Throughout his career, Evers profiled himself as an educational reformer. Together with electronic music pioneer Dick Raaijmakers, he started a series of projects and lectures exploring the interaction of music and fine arts, which culminated in the establishment of the first multimedia department in the Netherlands, the Interfaculty Image & Sound at the University of the Arts in The Hague, which Evers headed from 1989 until 2007. This book maps out the theoretical and artistic foundations of this educational reform project, as well as its synesthetic output: large multi-media performances such as a reworking of Anton Schoenberg’s Die Glückliche Hand, Mondrian’s Promenoir, and Scheuer im Haag.
The Academy of the Senses is a “source book,” a work of inspiration, rather than a rigid account of historical facts.
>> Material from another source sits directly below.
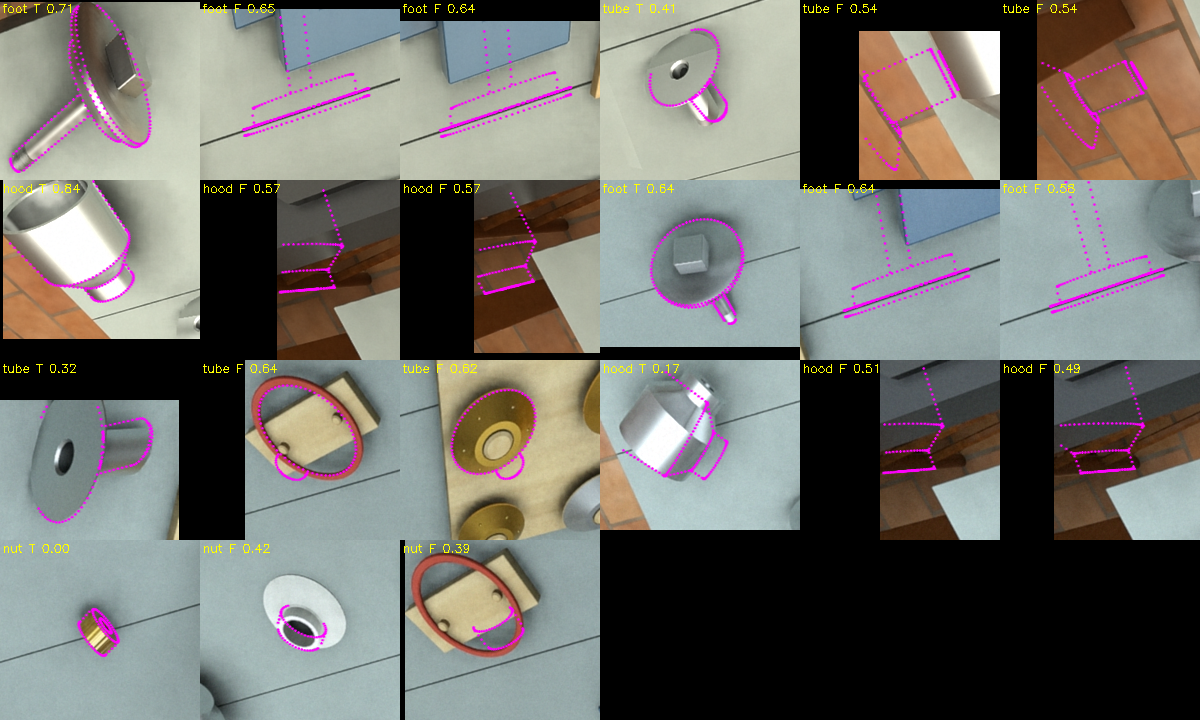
It provides anyone with an interest in the wondrous realm of multimedia arts and synesthesia as a creative force, whether student or professional, an introduction into the foundations and extensions of seeing sound and hearing colors throughout the centuries.”
Compiled and edited by Vincent W.J. van Gerven Oei
Publisher ArtScience Interfaculty Press, University of the Arts, The Hague, 2012
ISBN 9789461908193, 9461908199
Review: Matteo Marangoni (Neural, 2013).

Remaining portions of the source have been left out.